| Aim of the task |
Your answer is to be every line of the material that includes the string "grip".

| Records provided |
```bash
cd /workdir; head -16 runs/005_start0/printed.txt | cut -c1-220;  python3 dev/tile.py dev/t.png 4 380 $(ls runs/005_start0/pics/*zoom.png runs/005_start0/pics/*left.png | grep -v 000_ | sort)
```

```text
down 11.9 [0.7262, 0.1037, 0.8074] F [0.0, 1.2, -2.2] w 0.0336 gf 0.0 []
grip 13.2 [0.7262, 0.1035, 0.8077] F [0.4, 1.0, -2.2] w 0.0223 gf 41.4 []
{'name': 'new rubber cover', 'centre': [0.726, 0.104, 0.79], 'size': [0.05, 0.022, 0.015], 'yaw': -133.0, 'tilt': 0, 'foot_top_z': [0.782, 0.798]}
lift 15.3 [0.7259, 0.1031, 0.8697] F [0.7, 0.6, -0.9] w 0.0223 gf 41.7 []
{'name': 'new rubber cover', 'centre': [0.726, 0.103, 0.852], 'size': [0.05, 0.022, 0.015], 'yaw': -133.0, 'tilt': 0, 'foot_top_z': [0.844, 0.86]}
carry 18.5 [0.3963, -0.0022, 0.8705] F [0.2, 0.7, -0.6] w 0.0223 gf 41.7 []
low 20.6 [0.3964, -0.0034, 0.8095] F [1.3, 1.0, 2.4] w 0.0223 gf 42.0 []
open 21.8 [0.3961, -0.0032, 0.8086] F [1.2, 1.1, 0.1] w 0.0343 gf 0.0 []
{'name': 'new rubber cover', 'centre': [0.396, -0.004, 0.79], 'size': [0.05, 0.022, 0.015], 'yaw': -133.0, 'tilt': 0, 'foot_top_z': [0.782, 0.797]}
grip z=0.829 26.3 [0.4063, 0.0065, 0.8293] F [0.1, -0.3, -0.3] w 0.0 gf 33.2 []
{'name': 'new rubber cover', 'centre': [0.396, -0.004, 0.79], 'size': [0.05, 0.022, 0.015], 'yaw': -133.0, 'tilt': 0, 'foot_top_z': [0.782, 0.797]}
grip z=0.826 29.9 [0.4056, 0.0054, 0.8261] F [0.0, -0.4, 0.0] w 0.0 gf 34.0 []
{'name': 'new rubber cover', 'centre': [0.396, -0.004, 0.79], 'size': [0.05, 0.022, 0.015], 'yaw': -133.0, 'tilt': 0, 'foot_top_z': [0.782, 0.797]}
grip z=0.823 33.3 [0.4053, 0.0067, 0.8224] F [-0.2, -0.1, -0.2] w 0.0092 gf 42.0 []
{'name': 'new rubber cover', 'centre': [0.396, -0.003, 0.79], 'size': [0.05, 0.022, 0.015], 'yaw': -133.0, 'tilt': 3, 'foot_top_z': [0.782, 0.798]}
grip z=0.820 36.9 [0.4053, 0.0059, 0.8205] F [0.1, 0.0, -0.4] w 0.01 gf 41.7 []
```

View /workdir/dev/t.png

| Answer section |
grip 13.2 [0.7262, 0.1035, 0.8077] F [0.4, 1.0, -2.2] w 0.0223 gf 41.4 []
grip z=0.829 26.3 [0.4063, 0.0065, 0.8293] F [0.1, -0.3, -0.3] w 0.0 gf 33.2 []
grip z=0.826 29.9 [0.4056, 0.0054, 0.8261] F [0.0, -0.4, 0.0] w 0.0 gf 34.0 []
grip z=0.823 33.3 [0.4053, 0.0067, 0.8224] F [-0.2, -0.1, -0.2] w 0.0092 gf 42.0 []
grip z=0.820 36.9 [0.4053, 0.0059, 0.8205] F [0.1, 0.0, -0.4] w 0.01 gf 41.7 []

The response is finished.